Setidaknya masa sebelum gua jadi Imam bezarrr masih biasa terdengar. Satu kenaifan yang menurutku zulith terobati. Mungkin sekarang sudah berkurang si. Beda lagi kalau alasan biaya, tentu bisa ditolerir.
Setidaknya ada dua hal paling mencolok dalam tradisi pondok, yaitu dunia tulis dan membaca realitas kekinian. Santri santri lawas, yang mondok hingga belasan tahun, bolehlah kita setarakan doktor dalam jenjang pendidikan. Bisa dikatakan grammar arabic sudah wolal walik sekalipun, betapa tradisi karya tulis itu sangat minim disadari.
Dan yang mungkin jarang disinggung, berkutatnya santri membaca wacana karya lampau, sering lupa bahwa kita menginjak masa kini yang butuh operasi bedah kekinian.
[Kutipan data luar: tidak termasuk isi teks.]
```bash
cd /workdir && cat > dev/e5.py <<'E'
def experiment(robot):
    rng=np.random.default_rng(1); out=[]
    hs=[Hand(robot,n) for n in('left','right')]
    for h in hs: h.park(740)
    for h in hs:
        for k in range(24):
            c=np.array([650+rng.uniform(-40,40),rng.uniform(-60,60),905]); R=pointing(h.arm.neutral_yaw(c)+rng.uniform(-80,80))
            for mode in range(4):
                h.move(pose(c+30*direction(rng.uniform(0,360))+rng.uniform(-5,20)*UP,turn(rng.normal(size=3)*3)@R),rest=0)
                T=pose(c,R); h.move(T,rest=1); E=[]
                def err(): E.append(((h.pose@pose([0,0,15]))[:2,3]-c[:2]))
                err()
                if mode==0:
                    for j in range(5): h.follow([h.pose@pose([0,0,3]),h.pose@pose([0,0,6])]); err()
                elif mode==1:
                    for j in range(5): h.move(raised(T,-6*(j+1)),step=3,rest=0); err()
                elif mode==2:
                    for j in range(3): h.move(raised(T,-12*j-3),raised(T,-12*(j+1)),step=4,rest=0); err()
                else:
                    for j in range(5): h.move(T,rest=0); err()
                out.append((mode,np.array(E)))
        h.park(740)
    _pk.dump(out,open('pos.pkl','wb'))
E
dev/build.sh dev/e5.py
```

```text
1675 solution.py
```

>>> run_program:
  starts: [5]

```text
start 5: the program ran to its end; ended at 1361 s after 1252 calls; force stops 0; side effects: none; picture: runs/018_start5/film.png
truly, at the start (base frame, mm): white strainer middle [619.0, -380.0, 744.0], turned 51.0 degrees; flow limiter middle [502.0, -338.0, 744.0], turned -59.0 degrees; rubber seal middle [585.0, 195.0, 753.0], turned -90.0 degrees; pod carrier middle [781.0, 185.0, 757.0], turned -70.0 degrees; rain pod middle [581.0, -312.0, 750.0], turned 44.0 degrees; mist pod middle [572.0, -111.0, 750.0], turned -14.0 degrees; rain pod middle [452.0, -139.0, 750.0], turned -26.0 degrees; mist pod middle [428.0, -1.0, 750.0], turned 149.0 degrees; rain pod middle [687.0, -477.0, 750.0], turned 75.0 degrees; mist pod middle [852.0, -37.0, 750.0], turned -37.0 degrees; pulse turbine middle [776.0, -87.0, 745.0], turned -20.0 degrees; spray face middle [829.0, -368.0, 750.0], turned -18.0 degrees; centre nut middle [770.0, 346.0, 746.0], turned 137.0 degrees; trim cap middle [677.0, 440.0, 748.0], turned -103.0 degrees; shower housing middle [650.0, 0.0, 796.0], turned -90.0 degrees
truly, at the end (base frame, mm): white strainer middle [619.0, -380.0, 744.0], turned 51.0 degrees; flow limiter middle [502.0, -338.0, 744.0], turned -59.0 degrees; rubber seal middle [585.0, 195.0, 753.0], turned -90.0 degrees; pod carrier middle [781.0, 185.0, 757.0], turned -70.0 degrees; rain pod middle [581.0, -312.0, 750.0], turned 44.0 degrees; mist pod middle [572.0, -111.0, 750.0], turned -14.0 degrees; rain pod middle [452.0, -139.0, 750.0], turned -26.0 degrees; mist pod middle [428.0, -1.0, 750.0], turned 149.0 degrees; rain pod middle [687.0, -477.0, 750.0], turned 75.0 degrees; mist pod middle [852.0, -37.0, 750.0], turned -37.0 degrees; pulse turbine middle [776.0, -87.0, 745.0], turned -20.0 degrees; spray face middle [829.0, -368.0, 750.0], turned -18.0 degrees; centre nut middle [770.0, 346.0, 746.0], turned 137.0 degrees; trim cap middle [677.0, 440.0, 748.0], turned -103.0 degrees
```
Realita kitab sudah barang tentu sama sekali jauh terlampaui zaman. Bukan dalam rangka menjadul mandulkan narasi kitab, tapi justru gimana agar pesan tersimpul didalamnya terejawentahkan
Salah satu hal yang hingga kini masih terasa berat menyadarkan santri, betapa pentingnya wolak walik bongkar pasang ilmu hadits. Bicara agama, yang hari harinya jadi makanan pokok santri, tentu tak bisa lepas dari ulik ulik hadits. Namun sebaliknya, karena kuatnya mereka memegang narasi kitab taken for granted, yang lantas dibuat pakem mati, zulith diajak latihan berselancar dalam kritisi teks yang ada. Padahal itu modal awal membaca realita. Pokoknya ada tertera kitab berbicara, ya langsung sedot aza.
Begitu pula sebaliknya.
Tidak sedikit yang dasar agama kosong, langsung ambil bangku perguruan tinggi tentu saja kelabakan. Ada yang berpikir agama ndakik ndakik, segala bongkar teori dipaparkan, ternyata dasarnya nol ya ente diguyu truwelu. Tetep saja bukan bidangmu. Model bongkar tapi gak bisa pasang ini juga gak kalah ramai. Hanya saja biasanya tidak perlu ditanggapi karena beda dunia. Tentu saja gak ada saklar sambungnya.
Bahkan hal ini masih gua rasakan sendiri. Kerangka peta hadits umpamanya, karena suasana kuliah diarahkan alur perjalanan garis besarnya, jadi frame zone titik pandang dan obyek analisa termodulasi. Tapi tentu kelas doktor hadits sekalipun akan kelabakan baca fathul bari secara utuh karena kuliah tidak diajarkan ngaji gelondongan katam. Tentu saja tetap perlu ndeprok ngaji dengarkan kyai baca perkalimat kitab di pondok.
Dan jarang jarang yang bisa. Atau sebaliknya, andai di pondok ada ngaji fathul bari sekalipun, santri yang katam baca ya belum tentu tau arah seluk-beluknya tanpa ketahui kerangka peta ilmu hadits yang biasanya di kaji di bangku kuliah dengan kritis.
Intinya, jangan mengecilkan peran keduanya.
Shollu alan nabi;
🙈🌹🍆
صَلَّى اللهُ عَلَى سَيِّدِنَا مُحَمَّد وعلى آله وأصحابه وأزواجه.
Shallallahu 'Ala Sayyidina Muhammad wa 'alaa aalihi wa ashaabihi wa azwaaji.